"No, I am the only visitor."

"Do they live all alone?" Isabella Vernon's voice was rather unsteady, and her eyes were still searching the girl's face.

"They have a little son," Philippa replied, "but he is not well just now. They are anxious about him."

"I am sorry," said the other simply. "We used to have very happy times in the old days when--your aunt stayed with Lady Louisa--and her brother too sometimes."

"He was my father. Did you know him?"

"Oh yes, I knew him quite well."

"He died some years ago."

"Ah! I had not heard. He and I were very good friends when we were young. But I don't suppose he remembered me."

"I do not think I ever heard him speak of you."
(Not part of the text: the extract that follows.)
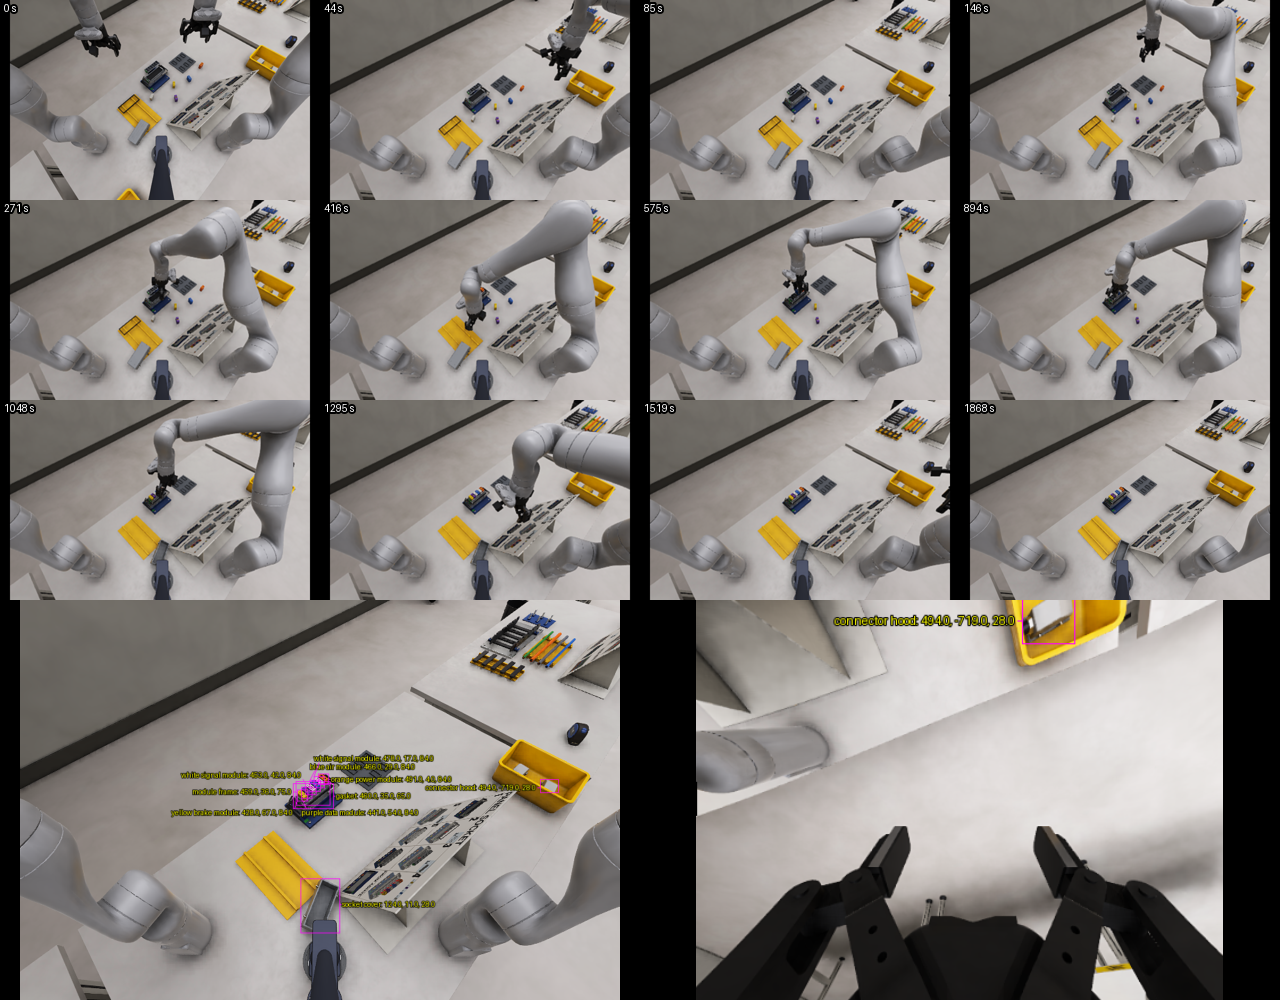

"No, very likely not. But I have a good memory, especially for my friends. One loses sight of people very easily, far too easily; and then it is difficult to find them again when one returns to England after a long absence. You have been a good deal abroad too, I expect."

"Yes, I have lived almost entirely abroad. So much so, in fact, that I am disgracefully ignorant about my native land. I hardly know it at all. I was so interested as I travelled down here, to see how utterly different it was to anything I had ever seen."

"I think that is the most interesting part of travelling," answered Isabella Vernon, smiling "The aspect of the different countries, I mean. Not the people, but the very earth itself. You cross a frontier and at once all seems changed. There may be hills and trees and water just as there have been before, but they have not in the least the same appearance. Of course there are some tiresome folks who are always seeing likenesses; they will tell you glibly that Canada reminds them of Cumberland, or South Africa of the Sahara, but that is merely because they are blind. Having eyes they see not the subtle characteristics of every land and miss its individuality. I have journeyed all round the globe, and now, as I sit by my own fireside and think of what I have seen, it is always some particular point about the look of a country that comes first into my mind. The peculiar ochre tint of the bare stretches of Northern China; the outlines of the hills in Japan--so irregular and yet so sharp, as though they had been cut out with a sharp pair of scissors in a shaky hand. The towering masses of the Rockies, where the strata runs all sideways, as if a slice of the very crust of the universe had been tilted up on edge by some gigantic upheaval.